First 7 days of campaign - 10% Annual Interest Rate on notes
Next 7 days - 9% Annual Interest Rate on notes
Level 1: $250 - Can growler + 10 trees
Level 2: $500 - cooler backpack ($25/$30) + 20 trees
Level 3: $1,000 – 3 months product + 50 trees + Access to the brewers’ reserve flavor
Level 4: $2,500 – 10% off for life! + 150 trees + Access to Brewers’ reserve flavor
Level 5: $5,000 – Private Cocktail Experience/Mixologist + 250 trees + access to brewers reserve flavor + 9% Annual Interest Rate on notes
Level 6: $10,000 - VIP Experience + 500 trees + access to brewers reserve flavor + 10% Annual Interest Rate on notes
Level 7: $50,000 - VIP Experience + 500 trees + access to brewers reserve flavor + 12% Annual Interest Rate on notes
Level 8: $100,000 - VIP Experience + 500 trees + access to brewers reserve flavor + 15% Annual Interest Rate on notes
*All perks occur when the offering is completed.
The Company will offer 10% additional bonus interest rate for all investments that are committed by investors that are eligible for the StartEngine Crowdfunding Inc. OWNer's bonus.
Eligible StartEngine shareholders will receive a 10% increase in the annual interest rate on Convertible Promissory Notes in this Offering. This means your annual interest rate will be 8.8% instead of 8%.
This 10% Bonus is only valid during the investors eligibility period. Investors eligible for this bonus will also have priority if they are on a waitlist to invest and the company surpasses its maximum funding goal. They will have the first opportunity to invest should room in the offering become available if prior investments are cancelled or fail.
Investors will only receive a single bonus, which will be the highest bonus rate they are eligible for.
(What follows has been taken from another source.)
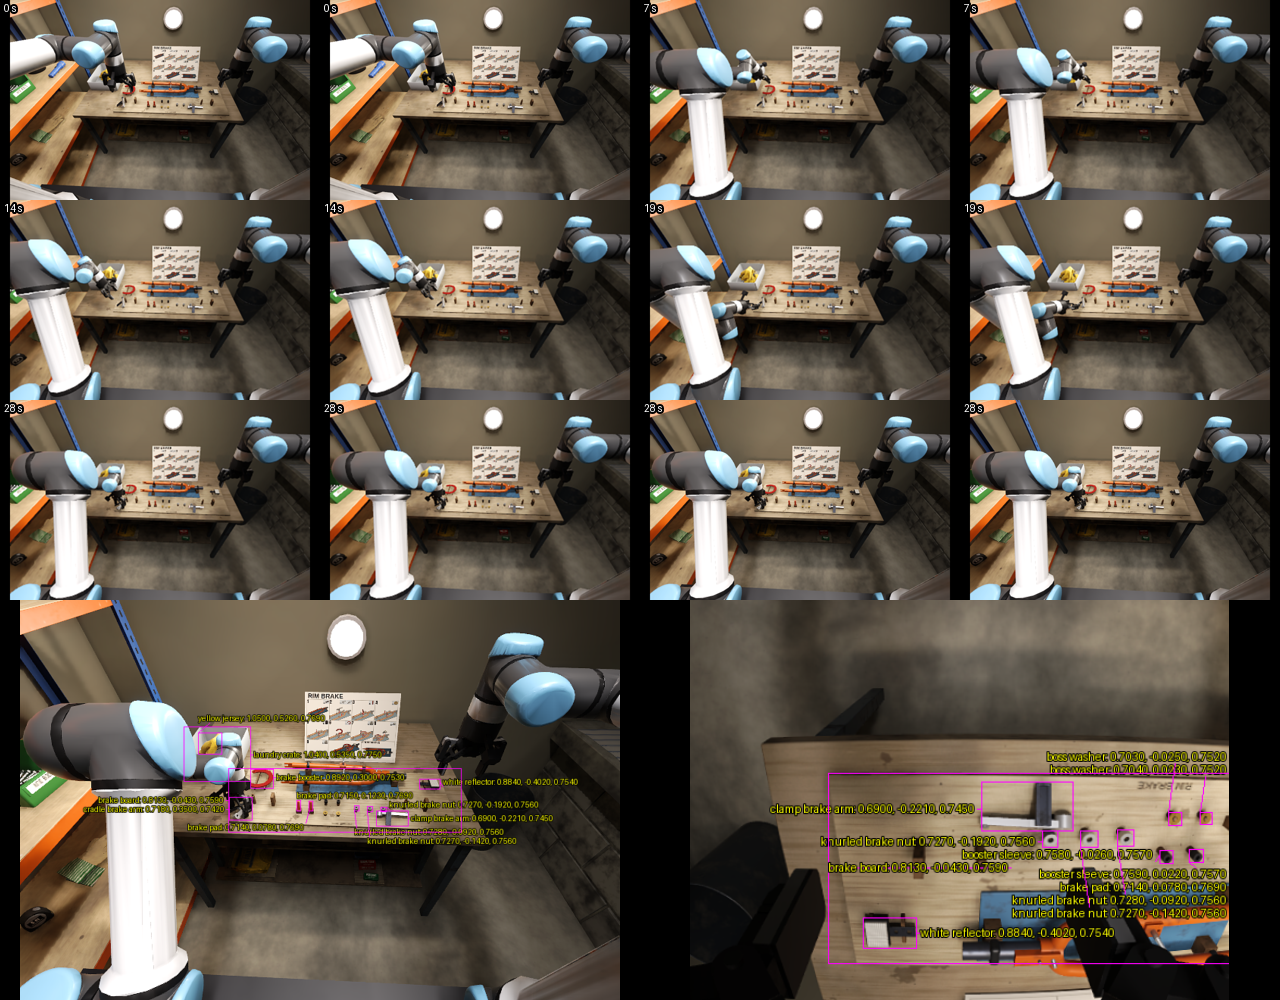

Example - The Company might incur Irregular Use of Proceeds that may include but are not limited to the following over $10,000: Vendor payments and salary made to one's self, a friend or relative; Any expense labeled "Administration Expenses" that is not strictly for administrative purposes; Any expense labeled "Travel and Entertainment"; Any expense that is for the purposes of inter-company debt or back payments.
A crowdfunding investment involves risk. You should not invest any funds in this offering unless you can afford to lose your entire investment. In making an investment decision, investors must rely on their own examination of the issuer and the terms of the offering, including the merits and risks involved. These securities have not been recommended or approved by any federal or state securities commission or regulatory authority. Furthermore, these authorities have not passed upon the accuracy or adequacy of this document. The U.S. Securities and Exchange Commission does not pass upon the merits of any securities offered or the terms of the offering, nor does it pass upon the accuracy or completeness of any offering document or literature. These securities are offered under an exemption from registration; however, the U.S. Securities and Exchange Commission has not made an independent determination that these securities are exempt from registration.